Figure 10. Drip-free connectors make connections fast, clean and reliable
Finally, connections between cooling system elements are typically a combination of piping and hoses to adapt to the implementation. There’s a large range of flexible hoses from the hydraulics industry that handle a wide temperature range and include UV rated offerings for outdoor installations. Rigid piping is typically used for longer distances and support. Metal piping provides greater support at greater cost while plastic piping costs less and is easier to work with – but provides less support. Depending on site requirements, rigid piping can be buried or above ground, and can run long distances – 10’s or 100’s of meters – for which you can use insulated piping to reduce impact on heat exchanger thermal load.
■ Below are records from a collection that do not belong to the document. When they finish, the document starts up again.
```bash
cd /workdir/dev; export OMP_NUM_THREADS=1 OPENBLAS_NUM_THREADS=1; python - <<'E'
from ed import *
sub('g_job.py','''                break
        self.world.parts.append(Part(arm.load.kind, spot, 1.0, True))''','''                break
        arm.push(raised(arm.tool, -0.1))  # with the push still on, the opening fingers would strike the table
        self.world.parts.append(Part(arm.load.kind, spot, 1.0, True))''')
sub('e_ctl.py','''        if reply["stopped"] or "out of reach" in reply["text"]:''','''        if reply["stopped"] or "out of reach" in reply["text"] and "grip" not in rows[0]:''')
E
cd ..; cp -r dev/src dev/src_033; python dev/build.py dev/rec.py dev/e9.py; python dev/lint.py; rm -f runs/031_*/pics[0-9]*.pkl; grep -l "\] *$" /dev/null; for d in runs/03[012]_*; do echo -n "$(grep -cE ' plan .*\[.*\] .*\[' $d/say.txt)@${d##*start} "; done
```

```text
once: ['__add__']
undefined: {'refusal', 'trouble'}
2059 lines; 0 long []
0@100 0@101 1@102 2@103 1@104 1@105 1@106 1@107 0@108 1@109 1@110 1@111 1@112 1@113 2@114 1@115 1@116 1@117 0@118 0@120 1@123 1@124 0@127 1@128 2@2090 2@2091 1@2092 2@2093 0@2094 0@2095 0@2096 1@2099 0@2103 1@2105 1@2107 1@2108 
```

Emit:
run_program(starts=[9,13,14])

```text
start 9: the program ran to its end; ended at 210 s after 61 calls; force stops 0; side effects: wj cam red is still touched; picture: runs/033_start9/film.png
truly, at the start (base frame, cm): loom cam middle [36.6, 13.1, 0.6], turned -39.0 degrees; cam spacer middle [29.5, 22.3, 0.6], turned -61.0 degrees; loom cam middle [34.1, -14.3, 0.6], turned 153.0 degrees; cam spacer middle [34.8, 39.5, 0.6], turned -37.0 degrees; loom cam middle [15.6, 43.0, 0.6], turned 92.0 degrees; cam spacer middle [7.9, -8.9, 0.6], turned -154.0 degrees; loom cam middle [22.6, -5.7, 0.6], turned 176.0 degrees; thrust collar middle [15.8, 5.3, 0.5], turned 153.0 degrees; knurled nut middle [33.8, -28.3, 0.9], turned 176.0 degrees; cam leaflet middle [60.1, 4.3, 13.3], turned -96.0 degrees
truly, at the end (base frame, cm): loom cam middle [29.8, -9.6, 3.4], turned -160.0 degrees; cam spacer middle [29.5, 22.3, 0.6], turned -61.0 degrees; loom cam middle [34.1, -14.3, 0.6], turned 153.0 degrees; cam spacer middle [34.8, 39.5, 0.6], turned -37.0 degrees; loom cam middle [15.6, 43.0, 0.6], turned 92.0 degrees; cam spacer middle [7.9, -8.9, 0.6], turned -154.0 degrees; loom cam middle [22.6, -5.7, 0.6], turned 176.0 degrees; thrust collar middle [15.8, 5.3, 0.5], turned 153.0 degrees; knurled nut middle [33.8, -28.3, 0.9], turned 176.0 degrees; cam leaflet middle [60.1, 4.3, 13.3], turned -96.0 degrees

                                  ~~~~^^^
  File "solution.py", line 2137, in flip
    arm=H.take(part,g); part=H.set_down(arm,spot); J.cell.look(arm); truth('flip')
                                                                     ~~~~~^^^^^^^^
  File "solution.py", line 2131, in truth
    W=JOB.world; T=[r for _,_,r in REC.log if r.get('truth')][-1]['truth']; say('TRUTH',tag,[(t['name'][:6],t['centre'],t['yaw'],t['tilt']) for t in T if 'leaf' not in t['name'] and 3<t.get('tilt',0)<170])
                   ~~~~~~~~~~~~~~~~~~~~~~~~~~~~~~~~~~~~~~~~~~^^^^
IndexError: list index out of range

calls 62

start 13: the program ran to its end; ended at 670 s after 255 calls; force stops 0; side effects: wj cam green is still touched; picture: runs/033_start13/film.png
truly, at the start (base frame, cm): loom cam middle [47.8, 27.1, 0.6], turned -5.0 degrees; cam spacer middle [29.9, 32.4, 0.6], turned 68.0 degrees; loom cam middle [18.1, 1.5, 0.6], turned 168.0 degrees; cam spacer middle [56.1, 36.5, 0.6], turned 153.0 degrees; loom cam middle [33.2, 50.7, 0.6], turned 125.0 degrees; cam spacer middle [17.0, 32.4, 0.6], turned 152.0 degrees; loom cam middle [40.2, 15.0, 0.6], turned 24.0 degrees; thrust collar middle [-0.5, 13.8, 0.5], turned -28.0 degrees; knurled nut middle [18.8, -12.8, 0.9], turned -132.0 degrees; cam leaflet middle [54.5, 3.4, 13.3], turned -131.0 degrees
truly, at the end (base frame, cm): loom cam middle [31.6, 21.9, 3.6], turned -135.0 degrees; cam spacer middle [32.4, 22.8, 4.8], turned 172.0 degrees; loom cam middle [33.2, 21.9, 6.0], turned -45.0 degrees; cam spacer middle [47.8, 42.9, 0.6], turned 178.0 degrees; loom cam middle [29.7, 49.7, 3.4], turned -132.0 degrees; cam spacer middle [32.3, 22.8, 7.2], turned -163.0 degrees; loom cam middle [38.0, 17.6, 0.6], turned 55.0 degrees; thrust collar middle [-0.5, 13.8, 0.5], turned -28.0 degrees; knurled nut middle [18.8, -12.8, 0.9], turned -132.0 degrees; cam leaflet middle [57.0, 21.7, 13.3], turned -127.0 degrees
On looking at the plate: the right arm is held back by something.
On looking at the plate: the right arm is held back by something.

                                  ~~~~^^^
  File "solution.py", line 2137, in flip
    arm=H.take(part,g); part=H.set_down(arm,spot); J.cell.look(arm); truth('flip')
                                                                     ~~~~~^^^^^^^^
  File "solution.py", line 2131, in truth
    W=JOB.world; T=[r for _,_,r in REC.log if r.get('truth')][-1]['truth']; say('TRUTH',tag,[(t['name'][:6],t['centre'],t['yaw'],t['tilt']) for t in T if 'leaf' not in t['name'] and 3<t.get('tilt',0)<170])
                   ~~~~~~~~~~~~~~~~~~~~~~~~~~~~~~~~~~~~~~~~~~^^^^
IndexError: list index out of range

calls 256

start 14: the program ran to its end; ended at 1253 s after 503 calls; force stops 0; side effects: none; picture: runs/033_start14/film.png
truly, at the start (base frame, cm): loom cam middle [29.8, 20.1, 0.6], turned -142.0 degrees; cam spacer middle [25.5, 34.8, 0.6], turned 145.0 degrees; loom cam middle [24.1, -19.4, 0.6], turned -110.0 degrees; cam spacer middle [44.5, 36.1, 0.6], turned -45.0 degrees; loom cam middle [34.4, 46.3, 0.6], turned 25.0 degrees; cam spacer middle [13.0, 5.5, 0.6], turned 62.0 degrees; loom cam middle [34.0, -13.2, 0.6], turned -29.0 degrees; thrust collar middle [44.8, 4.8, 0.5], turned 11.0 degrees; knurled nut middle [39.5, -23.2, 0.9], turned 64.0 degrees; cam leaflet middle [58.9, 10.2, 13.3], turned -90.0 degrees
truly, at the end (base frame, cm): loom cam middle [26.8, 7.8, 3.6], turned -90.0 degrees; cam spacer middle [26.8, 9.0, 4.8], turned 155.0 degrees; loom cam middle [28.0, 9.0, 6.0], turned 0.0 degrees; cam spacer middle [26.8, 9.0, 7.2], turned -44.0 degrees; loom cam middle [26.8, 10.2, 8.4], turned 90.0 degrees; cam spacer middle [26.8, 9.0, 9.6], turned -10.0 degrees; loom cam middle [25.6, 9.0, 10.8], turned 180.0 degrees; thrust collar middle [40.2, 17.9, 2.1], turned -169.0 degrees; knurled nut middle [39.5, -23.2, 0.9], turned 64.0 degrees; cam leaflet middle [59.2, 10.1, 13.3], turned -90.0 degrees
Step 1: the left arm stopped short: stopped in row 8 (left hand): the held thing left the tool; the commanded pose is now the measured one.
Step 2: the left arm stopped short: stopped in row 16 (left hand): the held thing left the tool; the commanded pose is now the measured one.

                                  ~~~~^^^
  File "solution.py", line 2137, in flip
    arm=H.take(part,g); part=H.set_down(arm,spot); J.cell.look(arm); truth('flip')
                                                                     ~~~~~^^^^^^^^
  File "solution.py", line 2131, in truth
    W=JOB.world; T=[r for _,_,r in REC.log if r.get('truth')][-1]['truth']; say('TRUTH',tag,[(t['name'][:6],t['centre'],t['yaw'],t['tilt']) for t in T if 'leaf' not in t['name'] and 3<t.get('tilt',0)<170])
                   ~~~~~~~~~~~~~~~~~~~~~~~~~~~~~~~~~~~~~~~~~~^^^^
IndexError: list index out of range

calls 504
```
Figure 11. A wide range of pipes and hoses are available for installation flexibili
Liquid-Cooled HPA Solutions.
The significant advantages of liquid-cooled HPAs make it straightforward to select liquid-cooling for new terminals with large RF power requirements, and a viable option for existing terminal upgrades. Whether to reduce or eliminate maintenance issues, simplify hub design, eliminate a large thermal load from indoor HPAs, or reduce noise in your neighborhood, you will probably find yourself thinking about using these. The cooling system equipment needed is readily available and not costly, so more and more teleports and gateways will be implementing liquid-cooled HPAs.